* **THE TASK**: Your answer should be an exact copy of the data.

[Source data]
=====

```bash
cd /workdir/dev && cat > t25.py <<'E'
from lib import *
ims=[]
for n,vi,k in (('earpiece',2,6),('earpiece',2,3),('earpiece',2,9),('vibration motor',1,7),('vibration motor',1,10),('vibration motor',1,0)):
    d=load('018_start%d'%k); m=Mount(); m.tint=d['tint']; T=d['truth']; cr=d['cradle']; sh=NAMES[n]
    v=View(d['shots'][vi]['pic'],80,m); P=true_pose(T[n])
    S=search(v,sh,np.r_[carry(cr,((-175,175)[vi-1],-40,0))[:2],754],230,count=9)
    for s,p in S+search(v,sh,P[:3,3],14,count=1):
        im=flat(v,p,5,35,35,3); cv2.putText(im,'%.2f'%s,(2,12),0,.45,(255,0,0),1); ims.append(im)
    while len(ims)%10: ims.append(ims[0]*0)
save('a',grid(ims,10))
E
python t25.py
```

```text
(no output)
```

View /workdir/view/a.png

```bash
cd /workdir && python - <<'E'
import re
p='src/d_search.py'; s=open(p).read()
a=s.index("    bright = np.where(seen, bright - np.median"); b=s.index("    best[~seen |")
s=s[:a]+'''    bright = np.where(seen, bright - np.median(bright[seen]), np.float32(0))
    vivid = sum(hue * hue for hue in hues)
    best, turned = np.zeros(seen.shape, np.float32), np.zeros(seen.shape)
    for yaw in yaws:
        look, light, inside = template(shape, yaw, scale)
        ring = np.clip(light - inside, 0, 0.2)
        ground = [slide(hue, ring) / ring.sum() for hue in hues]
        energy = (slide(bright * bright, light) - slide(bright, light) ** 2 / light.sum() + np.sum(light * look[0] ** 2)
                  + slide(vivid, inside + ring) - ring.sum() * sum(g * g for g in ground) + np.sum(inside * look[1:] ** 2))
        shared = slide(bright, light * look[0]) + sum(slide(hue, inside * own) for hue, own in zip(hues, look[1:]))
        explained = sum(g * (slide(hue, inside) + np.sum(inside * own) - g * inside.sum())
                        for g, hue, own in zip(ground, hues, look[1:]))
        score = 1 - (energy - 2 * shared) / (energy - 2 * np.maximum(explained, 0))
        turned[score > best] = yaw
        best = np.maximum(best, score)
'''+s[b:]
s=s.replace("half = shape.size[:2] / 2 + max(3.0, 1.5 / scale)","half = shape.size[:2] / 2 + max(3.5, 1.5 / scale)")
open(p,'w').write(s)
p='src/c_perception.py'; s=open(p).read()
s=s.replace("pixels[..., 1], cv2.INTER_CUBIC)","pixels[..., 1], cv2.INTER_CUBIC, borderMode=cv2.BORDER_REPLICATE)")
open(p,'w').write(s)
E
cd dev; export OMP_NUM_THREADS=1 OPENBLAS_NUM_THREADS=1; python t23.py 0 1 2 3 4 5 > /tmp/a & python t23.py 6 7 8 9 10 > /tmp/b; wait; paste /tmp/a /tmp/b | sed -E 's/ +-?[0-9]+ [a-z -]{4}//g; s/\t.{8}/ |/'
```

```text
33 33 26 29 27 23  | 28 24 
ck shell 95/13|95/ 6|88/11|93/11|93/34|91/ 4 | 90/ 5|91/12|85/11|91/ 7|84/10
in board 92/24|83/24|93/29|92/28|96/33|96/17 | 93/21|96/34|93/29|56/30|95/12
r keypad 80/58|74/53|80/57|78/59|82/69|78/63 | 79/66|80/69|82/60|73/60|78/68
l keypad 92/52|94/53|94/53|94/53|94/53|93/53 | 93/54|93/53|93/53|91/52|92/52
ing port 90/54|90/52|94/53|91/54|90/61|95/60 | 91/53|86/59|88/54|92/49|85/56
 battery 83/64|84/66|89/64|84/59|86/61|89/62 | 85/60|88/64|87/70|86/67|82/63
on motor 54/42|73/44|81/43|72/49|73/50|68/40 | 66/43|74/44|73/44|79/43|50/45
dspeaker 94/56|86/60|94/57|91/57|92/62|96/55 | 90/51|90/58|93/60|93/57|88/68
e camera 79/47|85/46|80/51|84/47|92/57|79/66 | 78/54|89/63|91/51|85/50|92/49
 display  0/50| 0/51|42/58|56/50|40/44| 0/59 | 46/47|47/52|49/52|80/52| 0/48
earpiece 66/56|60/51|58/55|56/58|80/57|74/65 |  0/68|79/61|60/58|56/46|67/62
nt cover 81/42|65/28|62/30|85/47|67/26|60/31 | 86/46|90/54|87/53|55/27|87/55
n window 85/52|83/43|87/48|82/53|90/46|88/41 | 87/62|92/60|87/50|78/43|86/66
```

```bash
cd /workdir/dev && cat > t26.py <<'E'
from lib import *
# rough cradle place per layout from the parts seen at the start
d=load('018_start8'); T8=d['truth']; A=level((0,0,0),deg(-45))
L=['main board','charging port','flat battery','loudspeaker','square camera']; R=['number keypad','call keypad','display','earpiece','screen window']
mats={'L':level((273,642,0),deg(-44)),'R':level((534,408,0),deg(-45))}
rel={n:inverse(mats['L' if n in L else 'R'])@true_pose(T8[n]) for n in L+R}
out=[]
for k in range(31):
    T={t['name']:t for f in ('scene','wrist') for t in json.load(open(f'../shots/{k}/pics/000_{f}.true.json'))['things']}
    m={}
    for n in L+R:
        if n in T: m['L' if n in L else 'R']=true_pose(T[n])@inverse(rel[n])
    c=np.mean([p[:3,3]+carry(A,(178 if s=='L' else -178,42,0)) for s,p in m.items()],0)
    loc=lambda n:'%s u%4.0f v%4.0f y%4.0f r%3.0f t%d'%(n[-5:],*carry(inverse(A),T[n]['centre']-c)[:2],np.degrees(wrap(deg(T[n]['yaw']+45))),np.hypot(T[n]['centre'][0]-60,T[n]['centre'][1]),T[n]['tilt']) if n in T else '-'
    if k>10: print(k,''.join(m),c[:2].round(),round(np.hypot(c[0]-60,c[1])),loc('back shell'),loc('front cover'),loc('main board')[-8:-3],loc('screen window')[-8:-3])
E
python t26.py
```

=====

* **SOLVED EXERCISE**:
```bash
cd /workdir/dev && cat > t25.py <<'E'
from lib import *
ims=[]
for n,vi,k in (('earpiece',2,6),('earpiece',2,3),('earpiece',2,9),('vibration motor',1,7),('vibration motor',1,10),('vibration motor',1,0)):
    d=load('018_start%d'%k); m=Mount(); m.tint=d['tint']; T=d['truth']; cr=d['cradle']; sh=NAMES[n]
    v=View(d['shots'][vi]['pic'],80,m); P=true_pose(T[n])
    S=search(v,sh,np.r_[carry(cr,((-175,175)[vi-1],-40,0))[:2],754],230,count=9)
    for s,p in S+search(v,sh,P[:3,3],14,count=1):
        im=flat(v,p,5,35,35,3); cv2.putText(im,'%.2f'%s,(2,12),0,.45,(255,0,0),1); ims.append(im)
    while len(ims)%10: ims.append(ims[0]*0)
save('a',grid(ims,10))
E
python t25.py
```

```text
(no output)
```

View /workdir/view/a.png

```bash
cd /workdir && python - <<'E'
import re
p='src/d_search.py'; s=open(p).read()
a=s.index("    bright = np.where(seen, bright - np.median"); b=s.index("    best[~seen |")
s=s[:a]+'''    bright = np.where(seen, bright - np.median(bright[seen]), np.float32(0))
    vivid = sum(hue * hue for hue in hues)
    best, turned = np.zeros(seen.shape, np.float32), np.zeros(seen.shape)
    for yaw in yaws:
        look, light, inside = template(shape, yaw, scale)
        ring = np.clip(light - inside, 0, 0.2)
        ground = [slide(hue, ring) / ring.sum() for hue in hues]
        energy = (slide(bright * bright, light) - slide(bright, light) ** 2 / light.sum() + np.sum(light * look[0] ** 2)
                  + slide(vivid, inside + ring) - ring.sum() * sum(g * g for g in ground) + np.sum(inside * look[1:] ** 2))
        shared = slide(bright, light * look[0]) + sum(slide(hue, inside * own) for hue, own in zip(hues, look[1:]))
        explained = sum(g * (slide(hue, inside) + np.sum(inside * own) - g * inside.sum())
                        for g, hue, own in zip(ground, hues, look[1:]))
        score = 1 - (energy - 2 * shared) / (energy - 2 * np.maximum(explained, 0))
        turned[score > best] = yaw
        best = np.maximum(best, score)
'''+s[b:]
s=s.replace("half = shape.size[:2] / 2 + max(3.0, 1.5 / scale)","half = shape.size[:2] / 2 + max(3.5, 1.5 / scale)")
open(p,'w').write(s)
p='src/c_perception.py'; s=open(p).read()
s=s.replace("pixels[..., 1], cv2.INTER_CUBIC)","pixels[..., 1], cv2.INTER_CUBIC, borderMode=cv2.BORDER_REPLICATE)")
open(p,'w').write(s)
E
cd dev; export OMP_NUM_THREADS=1 OPENBLAS_NUM_THREADS=1; python t23.py 0 1 2 3 4 5 > /tmp/a & python t23.py 6 7 8 9 10 > /tmp/b; wait; paste /tmp/a /tmp/b | sed -E 's/ +-?[0-9]+ [a-z -]{4}//g; s/\t.{8}/ |/'
```

```text
33 33 26 29 27 23  | 28 24 
ck shell 95/13|95/ 6|88/11|93/11|93/34|91/ 4 | 90/ 5|91/12|85/11|91/ 7|84/10
in board 92/24|83/24|93/29|92/28|96/33|96/17 | 93/21|96/34|93/29|56/30|95/12
r keypad 80/58|74/53|80/57|78/59|82/69|78/63 | 79/66|80/69|82/60|73/60|78/68
l keypad 92/52|94/53|94/53|94/53|94/53|93/53 | 93/54|93/53|93/53|91/52|92/52
ing port 90/54|90/52|94/53|91/54|90/61|95/60 | 91/53|86/59|88/54|92/49|85/56
 battery 83/64|84/66|89/64|84/59|86/61|89/62 | 85/60|88/64|87/70|86/67|82/63
on motor 54/42|73/44|81/43|72/49|73/50|68/40 | 66/43|74/44|73/44|79/43|50/45
dspeaker 94/56|86/60|94/57|91/57|92/62|96/55 | 90/51|90/58|93/60|93/57|88/68
e camera 79/47|85/46|80/51|84/47|92/57|79/66 | 78/54|89/63|91/51|85/50|92/49
 display  0/50| 0/51|42/58|56/50|40/44| 0/59 | 46/47|47/52|49/52|80/52| 0/48
earpiece 66/56|60/51|58/55|56/58|80/57|74/65 |  0/68|79/61|60/58|56/46|67/62
nt cover 81/42|65/28|62/30|85/47|67/26|60/31 | 86/46|90/54|87/53|55/27|87/55
n window 85/52|83/43|87/48|82/53|90/46|88/41 | 87/62|92/60|87/50|78/43|86/66
```

```bash
cd /workdir/dev && cat > t26.py <<'E'
from lib import *
# rough cradle place per layout from the parts seen at the start
d=load('018_start8'); T8=d['truth']; A=level((0,0,0),deg(-45))
L=['main board','charging port','flat battery','loudspeaker','square camera']; R=['number keypad','call keypad','display','earpiece','screen window']
mats={'L':level((273,642,0),deg(-44)),'R':level((534,408,0),deg(-45))}
rel={n:inverse(mats['L' if n in L else 'R'])@true_pose(T8[n]) for n in L+R}
out=[]
for k in range(31):
    T={t['name']:t for f in ('scene','wrist') for t in json.load(open(f'../shots/{k}/pics/000_{f}.true.json'))['things']}
    m={}
    for n in L+R:
        if n in T: m['L' if n in L else 'R']=true_pose(T[n])@inverse(rel[n])
    c=np.mean([p[:3,3]+carry(A,(178 if s=='L' else -178,42,0)) for s,p in m.items()],0)
    loc=lambda n:'%s u%4.0f v%4.0f y%4.0f r%3.0f t%d'%(n[-5:],*carry(inverse(A),T[n]['centre']-c)[:2],np.degrees(wrap(deg(T[n]['yaw']+45))),np.hypot(T[n]['centre'][0]-60,T[n]['centre'][1]),T[n]['tilt']) if n in T else '-'
    if k>10: print(k,''.join(m),c[:2].round(),round(np.hypot(c[0]-60,c[1])),loc('back shell'),loc('front cover'),loc('main board')[-8:-3],loc('screen window')[-8:-3])
E
python t26.py
```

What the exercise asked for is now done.